Once the 11 Sept attacks were defined as an “act of war” the whole psychological shape of the event altered. If you are at war, the enemy gains a quasi-formal status. Let them remain criminals and everything is simpler, both psychologically and practically. Because the hijackers were killed, the declaration of “war” meant that another enemy had to be sought for punishment. As the Hijackers were Muslims who had operated within the USA for some time before the attack on the World Trade centre, that immediately raised a severe difficulty, namely, what to do if there were other members of the terrorist group still being active in the US. This was a hideously delicate matter even if only foreign Muslims were in the extended group, but it became infinitely more so if native born US Muslims were found to have some involvement.
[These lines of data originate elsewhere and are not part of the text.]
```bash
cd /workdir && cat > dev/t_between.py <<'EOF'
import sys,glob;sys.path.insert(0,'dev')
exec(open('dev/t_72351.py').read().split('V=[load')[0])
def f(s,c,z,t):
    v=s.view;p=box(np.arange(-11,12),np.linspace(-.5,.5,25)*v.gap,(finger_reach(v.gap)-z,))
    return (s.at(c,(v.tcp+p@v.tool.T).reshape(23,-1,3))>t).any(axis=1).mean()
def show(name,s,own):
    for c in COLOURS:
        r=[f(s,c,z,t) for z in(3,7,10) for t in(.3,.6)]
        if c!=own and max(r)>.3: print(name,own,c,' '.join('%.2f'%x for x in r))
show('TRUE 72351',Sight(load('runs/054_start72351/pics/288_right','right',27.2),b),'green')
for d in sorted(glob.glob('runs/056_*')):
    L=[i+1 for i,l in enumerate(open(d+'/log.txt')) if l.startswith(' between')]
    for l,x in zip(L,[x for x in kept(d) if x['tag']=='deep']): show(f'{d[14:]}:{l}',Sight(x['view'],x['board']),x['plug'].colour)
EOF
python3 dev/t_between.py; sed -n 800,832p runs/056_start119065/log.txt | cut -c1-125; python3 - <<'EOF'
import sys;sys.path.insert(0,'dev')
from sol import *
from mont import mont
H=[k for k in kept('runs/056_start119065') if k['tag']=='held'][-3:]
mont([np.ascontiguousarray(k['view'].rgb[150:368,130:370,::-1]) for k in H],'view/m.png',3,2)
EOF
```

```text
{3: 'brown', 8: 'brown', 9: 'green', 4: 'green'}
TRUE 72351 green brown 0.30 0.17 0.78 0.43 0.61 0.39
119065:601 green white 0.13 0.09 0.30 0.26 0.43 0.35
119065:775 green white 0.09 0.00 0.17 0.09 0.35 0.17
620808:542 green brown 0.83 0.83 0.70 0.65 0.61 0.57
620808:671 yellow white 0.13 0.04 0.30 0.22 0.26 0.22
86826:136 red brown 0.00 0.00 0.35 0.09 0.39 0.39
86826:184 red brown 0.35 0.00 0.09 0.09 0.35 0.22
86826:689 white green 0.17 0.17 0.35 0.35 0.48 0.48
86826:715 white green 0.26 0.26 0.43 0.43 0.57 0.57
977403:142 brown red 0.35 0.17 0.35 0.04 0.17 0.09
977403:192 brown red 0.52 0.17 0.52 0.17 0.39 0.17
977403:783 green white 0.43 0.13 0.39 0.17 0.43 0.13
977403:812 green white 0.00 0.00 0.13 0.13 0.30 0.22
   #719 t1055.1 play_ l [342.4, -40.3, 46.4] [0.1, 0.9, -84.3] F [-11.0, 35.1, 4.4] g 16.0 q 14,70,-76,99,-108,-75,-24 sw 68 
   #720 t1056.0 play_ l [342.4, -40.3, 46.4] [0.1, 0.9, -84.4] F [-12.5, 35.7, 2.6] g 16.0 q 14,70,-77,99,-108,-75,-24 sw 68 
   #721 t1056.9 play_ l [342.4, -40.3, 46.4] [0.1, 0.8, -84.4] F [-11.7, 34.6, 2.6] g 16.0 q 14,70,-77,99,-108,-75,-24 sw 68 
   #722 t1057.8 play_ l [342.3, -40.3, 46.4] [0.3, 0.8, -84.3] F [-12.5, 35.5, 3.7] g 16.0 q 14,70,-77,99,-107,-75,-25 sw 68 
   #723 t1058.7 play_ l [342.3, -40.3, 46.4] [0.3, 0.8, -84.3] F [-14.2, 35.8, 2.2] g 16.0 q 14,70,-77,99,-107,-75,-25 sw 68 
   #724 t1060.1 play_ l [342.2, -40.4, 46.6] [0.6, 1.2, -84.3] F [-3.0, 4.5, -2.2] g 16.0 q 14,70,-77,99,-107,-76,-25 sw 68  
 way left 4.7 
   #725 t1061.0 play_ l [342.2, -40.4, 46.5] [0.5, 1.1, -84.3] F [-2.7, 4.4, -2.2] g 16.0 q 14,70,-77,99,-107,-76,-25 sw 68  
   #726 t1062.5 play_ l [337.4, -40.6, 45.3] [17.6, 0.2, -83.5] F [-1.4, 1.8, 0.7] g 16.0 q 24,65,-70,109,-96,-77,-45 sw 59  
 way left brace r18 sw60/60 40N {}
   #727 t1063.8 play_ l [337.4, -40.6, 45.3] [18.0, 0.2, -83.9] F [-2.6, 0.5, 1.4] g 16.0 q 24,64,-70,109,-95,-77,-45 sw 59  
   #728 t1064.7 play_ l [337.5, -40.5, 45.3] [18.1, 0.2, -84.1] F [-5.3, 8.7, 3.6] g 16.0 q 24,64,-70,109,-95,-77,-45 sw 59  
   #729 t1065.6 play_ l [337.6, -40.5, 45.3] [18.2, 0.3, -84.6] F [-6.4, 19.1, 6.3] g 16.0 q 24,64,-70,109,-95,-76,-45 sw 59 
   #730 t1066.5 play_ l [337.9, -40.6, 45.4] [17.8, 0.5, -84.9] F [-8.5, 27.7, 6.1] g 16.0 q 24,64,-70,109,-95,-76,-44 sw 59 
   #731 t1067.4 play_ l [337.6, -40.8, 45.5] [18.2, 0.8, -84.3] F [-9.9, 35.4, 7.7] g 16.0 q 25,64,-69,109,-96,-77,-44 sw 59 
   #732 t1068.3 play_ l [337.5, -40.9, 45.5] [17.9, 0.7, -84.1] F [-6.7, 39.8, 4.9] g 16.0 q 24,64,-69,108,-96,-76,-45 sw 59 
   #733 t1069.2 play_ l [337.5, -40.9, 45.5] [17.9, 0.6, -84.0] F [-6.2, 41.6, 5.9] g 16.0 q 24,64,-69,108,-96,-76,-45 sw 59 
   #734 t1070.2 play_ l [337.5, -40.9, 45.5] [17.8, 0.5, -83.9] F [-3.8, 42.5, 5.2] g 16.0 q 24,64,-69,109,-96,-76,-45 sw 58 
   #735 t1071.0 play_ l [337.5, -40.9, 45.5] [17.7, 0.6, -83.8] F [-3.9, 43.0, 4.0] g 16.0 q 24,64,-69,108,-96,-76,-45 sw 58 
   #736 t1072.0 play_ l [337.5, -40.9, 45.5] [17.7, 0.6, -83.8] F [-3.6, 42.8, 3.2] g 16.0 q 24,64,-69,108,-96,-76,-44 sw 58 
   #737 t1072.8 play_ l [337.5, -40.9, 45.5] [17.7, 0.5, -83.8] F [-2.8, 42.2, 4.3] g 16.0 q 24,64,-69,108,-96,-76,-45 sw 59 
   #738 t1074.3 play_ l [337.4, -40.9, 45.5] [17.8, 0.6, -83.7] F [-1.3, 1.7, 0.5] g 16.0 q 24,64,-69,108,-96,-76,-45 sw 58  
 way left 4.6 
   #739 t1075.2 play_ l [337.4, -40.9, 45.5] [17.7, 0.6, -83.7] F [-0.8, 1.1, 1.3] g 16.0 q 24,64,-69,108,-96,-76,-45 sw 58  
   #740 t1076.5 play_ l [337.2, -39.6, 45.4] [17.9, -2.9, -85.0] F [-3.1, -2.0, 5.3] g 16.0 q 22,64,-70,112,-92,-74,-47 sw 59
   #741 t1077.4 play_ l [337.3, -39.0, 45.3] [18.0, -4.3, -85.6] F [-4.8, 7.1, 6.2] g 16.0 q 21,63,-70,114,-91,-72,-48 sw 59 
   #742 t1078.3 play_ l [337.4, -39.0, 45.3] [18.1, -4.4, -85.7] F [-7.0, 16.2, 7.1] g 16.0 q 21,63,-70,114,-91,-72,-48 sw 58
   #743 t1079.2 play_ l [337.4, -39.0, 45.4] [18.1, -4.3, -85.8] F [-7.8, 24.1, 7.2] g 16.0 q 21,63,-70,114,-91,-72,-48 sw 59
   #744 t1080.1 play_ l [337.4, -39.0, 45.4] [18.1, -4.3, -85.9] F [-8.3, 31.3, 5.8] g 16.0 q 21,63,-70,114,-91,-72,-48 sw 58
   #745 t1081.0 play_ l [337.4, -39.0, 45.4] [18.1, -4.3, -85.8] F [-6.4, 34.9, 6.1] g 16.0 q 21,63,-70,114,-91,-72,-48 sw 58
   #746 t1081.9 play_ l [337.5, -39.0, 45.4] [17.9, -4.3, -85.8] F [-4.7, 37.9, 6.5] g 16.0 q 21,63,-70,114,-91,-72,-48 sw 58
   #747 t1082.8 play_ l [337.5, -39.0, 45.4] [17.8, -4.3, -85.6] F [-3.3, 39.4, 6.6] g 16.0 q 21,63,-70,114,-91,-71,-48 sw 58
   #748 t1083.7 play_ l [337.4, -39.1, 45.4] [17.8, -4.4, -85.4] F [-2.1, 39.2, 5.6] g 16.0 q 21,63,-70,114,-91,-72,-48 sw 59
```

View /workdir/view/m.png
If the arch enemy was recognised as being within the US, the US would have to act in a way which was likely to inflame all Muslims in America and probably increase racial tension generally. The immediately safer option was to choose an enemy abroad, who could be made the font of all responsibility and evil. Hence, the choice of Osama bin Laden as a demon to hate and a demon, moreover, supposedly controlling an international conspiracy aimed at destroying the West. Sherlock Homes’ arch foe, Professor Moriaty, comes irresistibly to mind.
The need for a focus of evil is still with the US Government. Only days after bin Laden’s death the Barack Obama’s National Security Adviser Tom Donilon declared al-Qaeda’s second in command Ayman al-Zawahiri to be the world’s “number one terrorist” thus providing a replacement demon to epitomise the Islamic terrorist threat (http://www.telegraph.co.uk/news/worldnews/al-qaeda/8501294/Osama-bin-Laden-dead-Ayman-al-Zawahiri-the-worlds-number-one-terrorist.html) . Because the US demonised bin Laden and his organisation, that gave him not merely immense publicity but also a greatly enhanced status and credibility amongst Muslims (and one suspects in the Third World generally), a credibility which may well be enhanced by his death. All the Muslims (and much of the non-Muslim Third World) see is a man made a martyr and hero by a country possessing more firepower and resources than any other in history. Bin Laden may well be more dangerous dead than alive.